All afternoon I’ve been aware of all the things we’ve become accustomed to tracking constantly, almost unconsciously, things to which I suddenly need pay no more attention: where Dionne is, when she last defecated (and whether either of us had yet cleaned up her and Tucker’s droppings), whether she required a break for exercise; a toy to play with. All trivial and mundane, like the chatter of a talk radio show playing softly in another room. Then someone turns it off, and the silence can be jarring.

All these changes occur every time you turn in a puppy. The surprise, to me, is how the pomp and ceremony of the Turn-In proceedings blunts them. It helps to hear the stories of the folks who are receiving graduate dogs. It helps to experience the sadness of giving up the puppy that you raised in the presence of a cohort of other sad puppy-raisers.

Maybe one other thing that makes this experience worse is that we’re not planning to get another puppy until November. Various commitments make us think we’ll be too distracted between now and then to undertake the responsibility again immediately. Steve was fretting last night. “What if we get out of the rhythm? Maybe we won’t be able to go back to it.”

That I’m not too worried about.



I have’t been able to bring myself to blog during the past couple of weeks. I had a topic: I was going to write about filling in all the paperwork associated with turning in a CCI puppy. I took a picture of the pile.

But then I couldn’t seem to bring myself to sit down and start. It’s tedious work. And filling in those papers is a brutal reminder that one is about to have to give up the puppy that one has been nurturing for the past 18 months.

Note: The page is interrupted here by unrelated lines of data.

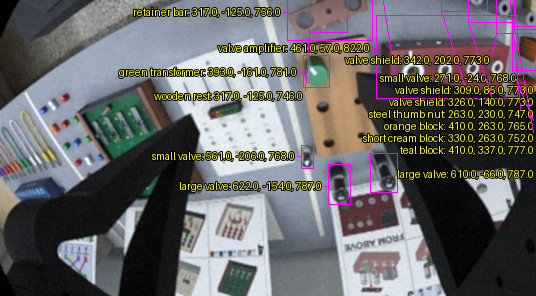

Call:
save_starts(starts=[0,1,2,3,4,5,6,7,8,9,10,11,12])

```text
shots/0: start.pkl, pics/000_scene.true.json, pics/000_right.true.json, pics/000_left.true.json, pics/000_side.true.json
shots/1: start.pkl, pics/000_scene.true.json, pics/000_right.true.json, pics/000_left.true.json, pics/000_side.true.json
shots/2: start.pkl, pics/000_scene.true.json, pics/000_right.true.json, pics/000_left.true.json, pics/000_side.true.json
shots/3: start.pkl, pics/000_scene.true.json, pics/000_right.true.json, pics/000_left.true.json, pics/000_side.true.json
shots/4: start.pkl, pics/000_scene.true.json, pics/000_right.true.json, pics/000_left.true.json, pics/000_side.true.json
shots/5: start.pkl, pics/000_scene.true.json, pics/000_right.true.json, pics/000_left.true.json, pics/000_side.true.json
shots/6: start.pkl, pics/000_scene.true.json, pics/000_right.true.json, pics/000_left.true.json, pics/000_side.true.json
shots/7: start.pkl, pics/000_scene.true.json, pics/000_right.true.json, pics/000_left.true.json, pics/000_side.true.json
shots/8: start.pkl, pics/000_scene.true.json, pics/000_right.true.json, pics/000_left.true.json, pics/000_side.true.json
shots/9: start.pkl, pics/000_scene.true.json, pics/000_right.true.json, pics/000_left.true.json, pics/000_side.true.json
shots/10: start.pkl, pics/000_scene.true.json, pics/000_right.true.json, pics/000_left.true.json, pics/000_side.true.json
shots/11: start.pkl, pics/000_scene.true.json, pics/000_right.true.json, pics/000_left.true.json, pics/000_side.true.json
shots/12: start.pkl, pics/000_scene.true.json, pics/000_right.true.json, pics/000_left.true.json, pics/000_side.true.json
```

At the same time I was procrastinating, I continued to worry about the thing that has concerned me since last September. When Dionne finally went into her first heat back then, CCI’s vet tech casually mentioned that most bitches go into heat again six months later. Usually pretty precisely.

I realized this would mean Dionne stood a good chance of starting her next cycle around the time she was scheduled to be turned in. I’ve talked to other puppy raisers over the years to whom this had happened, and they all looked pretty disgruntled. You have to take your girl immediately up to Oceanside to be put in Fertility Control confinement, and you miss all the pomp and emotionally satisfying completion provided by the turn-in ceremony.

Yesterday my fears came true. I noticed she seemed to be licking herself a lot, so I swabbed her with a kleenex, and sure enough, a tell-tale red stain appeared. I called CCI and they confirmed that I would have to bring her in as soon as possible.

This is a bit more complicated than usual, as Steve, Dionne, and I are in Phoenix at the moment, attending a professional conference. We brought Darby to it two years ago, and we enjoyed the adulation she inspired. Dionne’s presence has provoked a similar response. In fact, the organizers even had a badge ready for her, when we checked in.

Her badge says, “Puppy Wolfe”

Dionne, of course, is oblivious both to her stardom and to what’s looming on Monday. That’s when I’ll drive her up to Oceanside and hand her over. Then we’ll cross our fingers and hope she gets all this reproductive nonsense over quickly. There’s some hope she could do that, and we could attend the ceremony together. But it’s a slim one.